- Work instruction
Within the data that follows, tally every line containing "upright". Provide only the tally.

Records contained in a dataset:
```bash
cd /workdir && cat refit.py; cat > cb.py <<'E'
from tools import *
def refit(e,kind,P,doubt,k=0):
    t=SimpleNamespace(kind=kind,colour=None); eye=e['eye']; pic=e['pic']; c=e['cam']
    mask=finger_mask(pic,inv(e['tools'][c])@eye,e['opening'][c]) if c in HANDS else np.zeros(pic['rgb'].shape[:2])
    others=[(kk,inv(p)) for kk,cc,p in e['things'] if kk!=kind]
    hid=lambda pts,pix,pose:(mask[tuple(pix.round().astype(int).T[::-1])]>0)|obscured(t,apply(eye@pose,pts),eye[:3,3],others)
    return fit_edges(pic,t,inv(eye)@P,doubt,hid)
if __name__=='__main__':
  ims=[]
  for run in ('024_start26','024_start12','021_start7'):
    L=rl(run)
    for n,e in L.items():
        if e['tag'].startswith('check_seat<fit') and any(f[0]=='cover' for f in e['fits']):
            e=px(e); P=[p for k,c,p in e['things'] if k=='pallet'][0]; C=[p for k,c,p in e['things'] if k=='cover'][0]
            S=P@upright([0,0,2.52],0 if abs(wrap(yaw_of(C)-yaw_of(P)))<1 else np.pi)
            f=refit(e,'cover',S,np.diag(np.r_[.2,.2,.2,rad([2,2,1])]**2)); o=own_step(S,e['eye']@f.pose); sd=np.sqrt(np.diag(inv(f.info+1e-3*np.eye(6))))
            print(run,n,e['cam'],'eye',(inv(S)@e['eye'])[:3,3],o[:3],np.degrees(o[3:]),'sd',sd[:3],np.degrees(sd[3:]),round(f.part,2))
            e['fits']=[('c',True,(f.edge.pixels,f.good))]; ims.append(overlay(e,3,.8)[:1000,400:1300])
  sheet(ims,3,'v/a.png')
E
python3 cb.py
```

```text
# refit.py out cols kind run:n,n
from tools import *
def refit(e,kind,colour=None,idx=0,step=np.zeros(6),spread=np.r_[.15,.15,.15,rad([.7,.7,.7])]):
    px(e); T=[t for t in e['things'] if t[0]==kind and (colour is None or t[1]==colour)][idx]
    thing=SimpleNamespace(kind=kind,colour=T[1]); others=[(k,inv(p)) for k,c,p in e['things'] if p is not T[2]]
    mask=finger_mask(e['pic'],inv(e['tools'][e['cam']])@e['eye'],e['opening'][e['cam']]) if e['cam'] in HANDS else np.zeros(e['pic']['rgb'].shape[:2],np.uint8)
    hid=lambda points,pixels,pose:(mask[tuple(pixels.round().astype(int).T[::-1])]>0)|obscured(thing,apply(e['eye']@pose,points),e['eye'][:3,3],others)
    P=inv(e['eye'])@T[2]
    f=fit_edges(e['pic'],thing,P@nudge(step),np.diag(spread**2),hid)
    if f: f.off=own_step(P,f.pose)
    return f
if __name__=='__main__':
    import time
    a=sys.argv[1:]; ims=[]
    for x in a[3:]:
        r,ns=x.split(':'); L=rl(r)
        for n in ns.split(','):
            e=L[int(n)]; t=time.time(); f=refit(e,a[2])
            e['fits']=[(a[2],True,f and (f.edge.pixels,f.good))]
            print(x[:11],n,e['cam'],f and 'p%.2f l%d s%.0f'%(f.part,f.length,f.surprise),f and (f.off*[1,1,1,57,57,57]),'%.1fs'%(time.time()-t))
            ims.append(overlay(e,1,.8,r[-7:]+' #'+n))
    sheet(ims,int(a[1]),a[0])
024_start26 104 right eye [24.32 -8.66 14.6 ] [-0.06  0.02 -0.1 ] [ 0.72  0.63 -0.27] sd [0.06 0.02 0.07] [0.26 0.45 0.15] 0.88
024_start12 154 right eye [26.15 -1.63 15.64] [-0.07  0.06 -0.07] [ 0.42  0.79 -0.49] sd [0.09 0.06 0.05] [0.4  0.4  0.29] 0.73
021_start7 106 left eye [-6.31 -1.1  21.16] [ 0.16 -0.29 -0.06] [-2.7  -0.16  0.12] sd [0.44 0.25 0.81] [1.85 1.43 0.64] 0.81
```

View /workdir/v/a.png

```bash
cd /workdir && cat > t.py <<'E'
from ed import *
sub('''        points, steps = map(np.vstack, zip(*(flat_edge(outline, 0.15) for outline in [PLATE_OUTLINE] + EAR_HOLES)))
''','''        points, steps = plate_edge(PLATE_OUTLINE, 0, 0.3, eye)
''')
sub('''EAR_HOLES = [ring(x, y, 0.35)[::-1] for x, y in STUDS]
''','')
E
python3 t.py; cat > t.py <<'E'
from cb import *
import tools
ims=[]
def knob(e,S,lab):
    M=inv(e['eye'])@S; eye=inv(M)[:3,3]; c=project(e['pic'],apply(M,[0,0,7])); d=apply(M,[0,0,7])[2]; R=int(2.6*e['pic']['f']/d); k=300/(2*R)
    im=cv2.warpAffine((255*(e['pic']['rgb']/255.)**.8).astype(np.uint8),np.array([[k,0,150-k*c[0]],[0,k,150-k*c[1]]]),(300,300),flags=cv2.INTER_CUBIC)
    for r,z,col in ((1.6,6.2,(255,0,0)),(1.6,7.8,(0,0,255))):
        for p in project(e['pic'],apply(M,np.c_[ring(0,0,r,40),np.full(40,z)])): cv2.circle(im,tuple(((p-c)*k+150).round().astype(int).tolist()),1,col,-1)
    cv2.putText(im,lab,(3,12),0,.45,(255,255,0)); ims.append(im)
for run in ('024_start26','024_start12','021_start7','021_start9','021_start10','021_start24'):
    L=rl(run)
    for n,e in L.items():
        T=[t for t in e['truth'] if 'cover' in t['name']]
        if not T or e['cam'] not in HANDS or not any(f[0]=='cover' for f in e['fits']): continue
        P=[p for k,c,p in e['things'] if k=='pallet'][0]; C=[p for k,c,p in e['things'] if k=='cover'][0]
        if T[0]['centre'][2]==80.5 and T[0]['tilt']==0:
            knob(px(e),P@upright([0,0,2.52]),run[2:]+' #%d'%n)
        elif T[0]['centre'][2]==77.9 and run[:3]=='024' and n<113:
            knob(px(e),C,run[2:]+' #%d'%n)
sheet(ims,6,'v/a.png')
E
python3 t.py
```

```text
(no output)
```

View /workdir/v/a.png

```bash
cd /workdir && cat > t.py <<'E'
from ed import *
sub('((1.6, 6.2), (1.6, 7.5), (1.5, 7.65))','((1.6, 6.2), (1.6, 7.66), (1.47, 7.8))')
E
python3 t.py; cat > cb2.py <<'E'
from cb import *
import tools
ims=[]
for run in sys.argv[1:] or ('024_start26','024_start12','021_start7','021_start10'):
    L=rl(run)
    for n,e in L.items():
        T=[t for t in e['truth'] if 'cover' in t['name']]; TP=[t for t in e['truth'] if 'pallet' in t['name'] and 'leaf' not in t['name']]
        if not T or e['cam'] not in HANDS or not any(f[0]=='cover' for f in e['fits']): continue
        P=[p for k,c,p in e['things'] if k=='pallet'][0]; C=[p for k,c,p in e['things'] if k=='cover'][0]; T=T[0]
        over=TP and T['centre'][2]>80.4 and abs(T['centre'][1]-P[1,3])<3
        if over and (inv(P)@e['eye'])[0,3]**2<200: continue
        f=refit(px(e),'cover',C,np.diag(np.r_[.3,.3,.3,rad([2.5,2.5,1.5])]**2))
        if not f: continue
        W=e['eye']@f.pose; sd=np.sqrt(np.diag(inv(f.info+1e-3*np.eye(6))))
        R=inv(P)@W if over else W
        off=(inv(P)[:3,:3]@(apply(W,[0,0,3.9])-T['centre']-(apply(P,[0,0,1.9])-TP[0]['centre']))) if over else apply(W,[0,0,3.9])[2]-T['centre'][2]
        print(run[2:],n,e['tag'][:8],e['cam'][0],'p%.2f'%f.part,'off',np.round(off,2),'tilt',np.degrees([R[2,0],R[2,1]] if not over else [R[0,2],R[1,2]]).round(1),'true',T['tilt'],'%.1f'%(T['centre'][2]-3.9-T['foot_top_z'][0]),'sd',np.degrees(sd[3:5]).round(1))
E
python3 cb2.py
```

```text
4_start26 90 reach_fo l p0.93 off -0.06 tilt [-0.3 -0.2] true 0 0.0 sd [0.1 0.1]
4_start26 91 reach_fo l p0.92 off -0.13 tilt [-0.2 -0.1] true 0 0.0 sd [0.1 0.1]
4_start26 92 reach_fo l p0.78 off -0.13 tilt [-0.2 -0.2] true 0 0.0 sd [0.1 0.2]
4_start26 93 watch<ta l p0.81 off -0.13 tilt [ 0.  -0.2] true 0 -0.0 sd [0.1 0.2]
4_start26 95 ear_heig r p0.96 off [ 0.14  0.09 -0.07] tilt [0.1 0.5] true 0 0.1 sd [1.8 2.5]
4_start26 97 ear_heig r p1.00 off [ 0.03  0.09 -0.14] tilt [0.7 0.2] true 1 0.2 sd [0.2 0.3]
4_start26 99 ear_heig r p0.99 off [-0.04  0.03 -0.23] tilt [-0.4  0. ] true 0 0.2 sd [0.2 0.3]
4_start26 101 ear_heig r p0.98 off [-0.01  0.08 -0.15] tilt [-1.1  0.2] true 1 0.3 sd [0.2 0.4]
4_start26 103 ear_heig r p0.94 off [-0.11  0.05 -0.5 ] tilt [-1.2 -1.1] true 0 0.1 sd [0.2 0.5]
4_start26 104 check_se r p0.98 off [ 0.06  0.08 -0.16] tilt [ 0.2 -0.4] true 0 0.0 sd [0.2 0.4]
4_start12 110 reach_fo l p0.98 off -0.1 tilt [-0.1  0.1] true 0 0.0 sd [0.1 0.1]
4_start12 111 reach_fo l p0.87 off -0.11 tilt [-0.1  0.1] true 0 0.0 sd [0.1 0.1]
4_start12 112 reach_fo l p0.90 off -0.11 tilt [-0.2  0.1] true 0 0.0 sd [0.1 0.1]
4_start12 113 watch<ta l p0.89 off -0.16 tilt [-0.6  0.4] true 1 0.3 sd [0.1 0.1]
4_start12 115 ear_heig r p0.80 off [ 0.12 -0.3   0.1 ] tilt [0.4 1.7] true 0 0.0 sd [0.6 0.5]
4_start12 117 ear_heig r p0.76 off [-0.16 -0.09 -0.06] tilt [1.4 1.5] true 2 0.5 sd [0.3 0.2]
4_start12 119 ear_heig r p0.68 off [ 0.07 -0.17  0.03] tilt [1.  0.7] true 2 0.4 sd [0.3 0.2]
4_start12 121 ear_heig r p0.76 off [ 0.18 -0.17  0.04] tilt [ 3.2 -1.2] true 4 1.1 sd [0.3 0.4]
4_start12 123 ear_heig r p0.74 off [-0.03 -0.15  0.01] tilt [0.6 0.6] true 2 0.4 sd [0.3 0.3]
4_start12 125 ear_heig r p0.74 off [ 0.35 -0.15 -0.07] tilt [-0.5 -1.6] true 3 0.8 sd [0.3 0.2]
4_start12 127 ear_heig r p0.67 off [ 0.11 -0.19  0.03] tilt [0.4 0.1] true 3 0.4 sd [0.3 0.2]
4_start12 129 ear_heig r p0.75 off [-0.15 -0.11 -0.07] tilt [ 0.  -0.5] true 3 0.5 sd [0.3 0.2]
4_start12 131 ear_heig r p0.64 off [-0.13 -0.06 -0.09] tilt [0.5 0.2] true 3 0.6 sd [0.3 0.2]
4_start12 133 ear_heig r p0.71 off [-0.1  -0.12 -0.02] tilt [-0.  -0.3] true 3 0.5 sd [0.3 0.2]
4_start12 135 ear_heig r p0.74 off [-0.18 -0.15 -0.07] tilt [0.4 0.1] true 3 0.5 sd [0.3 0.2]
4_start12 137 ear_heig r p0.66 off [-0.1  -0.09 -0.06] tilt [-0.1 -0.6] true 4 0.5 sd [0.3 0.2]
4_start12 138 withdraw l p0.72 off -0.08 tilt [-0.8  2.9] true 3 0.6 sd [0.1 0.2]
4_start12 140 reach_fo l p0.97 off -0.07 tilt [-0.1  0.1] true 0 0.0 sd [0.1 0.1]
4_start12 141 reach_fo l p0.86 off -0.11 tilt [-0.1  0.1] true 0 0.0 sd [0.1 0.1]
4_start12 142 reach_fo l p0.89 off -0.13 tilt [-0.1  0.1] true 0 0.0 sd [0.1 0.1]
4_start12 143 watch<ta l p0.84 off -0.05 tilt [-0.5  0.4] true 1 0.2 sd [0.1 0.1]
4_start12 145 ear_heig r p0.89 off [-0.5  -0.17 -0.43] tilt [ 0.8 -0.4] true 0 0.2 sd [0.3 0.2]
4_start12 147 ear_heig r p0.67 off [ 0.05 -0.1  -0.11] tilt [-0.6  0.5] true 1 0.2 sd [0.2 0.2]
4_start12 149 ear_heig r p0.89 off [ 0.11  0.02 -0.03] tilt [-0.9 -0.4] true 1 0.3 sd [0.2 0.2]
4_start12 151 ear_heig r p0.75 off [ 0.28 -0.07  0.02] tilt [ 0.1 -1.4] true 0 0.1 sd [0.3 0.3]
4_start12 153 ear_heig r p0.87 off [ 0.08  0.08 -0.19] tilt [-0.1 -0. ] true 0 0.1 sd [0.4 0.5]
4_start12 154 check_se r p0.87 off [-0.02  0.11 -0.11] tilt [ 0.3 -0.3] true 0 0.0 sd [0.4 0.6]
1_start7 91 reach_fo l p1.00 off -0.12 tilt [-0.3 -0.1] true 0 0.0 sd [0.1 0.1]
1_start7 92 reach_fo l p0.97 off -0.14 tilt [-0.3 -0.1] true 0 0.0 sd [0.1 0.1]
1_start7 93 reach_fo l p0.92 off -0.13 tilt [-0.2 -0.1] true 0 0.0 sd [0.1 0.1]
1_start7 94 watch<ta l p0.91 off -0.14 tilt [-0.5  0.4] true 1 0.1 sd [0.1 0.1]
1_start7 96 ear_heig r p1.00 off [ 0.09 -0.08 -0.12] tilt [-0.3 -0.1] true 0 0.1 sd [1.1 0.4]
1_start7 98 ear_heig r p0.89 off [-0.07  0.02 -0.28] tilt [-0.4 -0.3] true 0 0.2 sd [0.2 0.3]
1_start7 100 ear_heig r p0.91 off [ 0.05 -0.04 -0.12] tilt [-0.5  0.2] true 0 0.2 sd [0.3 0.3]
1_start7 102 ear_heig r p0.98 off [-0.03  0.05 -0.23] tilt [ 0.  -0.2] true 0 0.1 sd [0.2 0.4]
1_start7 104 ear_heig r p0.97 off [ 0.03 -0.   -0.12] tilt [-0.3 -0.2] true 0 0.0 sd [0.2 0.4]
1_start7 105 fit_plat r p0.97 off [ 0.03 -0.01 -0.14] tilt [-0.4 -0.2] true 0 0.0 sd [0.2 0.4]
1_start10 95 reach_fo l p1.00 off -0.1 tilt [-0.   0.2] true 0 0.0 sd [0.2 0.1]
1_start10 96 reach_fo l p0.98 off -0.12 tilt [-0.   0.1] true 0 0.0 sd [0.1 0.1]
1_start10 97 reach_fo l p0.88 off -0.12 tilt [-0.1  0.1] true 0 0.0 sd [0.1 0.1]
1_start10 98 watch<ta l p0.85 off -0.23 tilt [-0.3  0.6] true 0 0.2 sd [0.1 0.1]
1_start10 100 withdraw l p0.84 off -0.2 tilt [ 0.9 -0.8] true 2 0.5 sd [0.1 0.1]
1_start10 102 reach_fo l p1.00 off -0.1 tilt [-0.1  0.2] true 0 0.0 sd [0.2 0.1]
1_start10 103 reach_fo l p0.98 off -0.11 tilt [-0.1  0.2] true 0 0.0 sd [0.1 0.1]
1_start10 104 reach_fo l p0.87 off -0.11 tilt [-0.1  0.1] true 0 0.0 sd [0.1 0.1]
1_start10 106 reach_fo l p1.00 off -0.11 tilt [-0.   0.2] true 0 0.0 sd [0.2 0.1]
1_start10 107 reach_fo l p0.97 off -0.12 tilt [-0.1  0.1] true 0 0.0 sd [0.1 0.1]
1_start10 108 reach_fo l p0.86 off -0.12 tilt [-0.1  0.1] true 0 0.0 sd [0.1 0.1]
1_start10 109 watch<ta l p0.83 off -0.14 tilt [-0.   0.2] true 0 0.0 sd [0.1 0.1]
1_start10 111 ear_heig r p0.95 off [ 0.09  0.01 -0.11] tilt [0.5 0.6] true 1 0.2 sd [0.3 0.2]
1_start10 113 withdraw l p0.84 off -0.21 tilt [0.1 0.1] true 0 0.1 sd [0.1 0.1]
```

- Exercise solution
2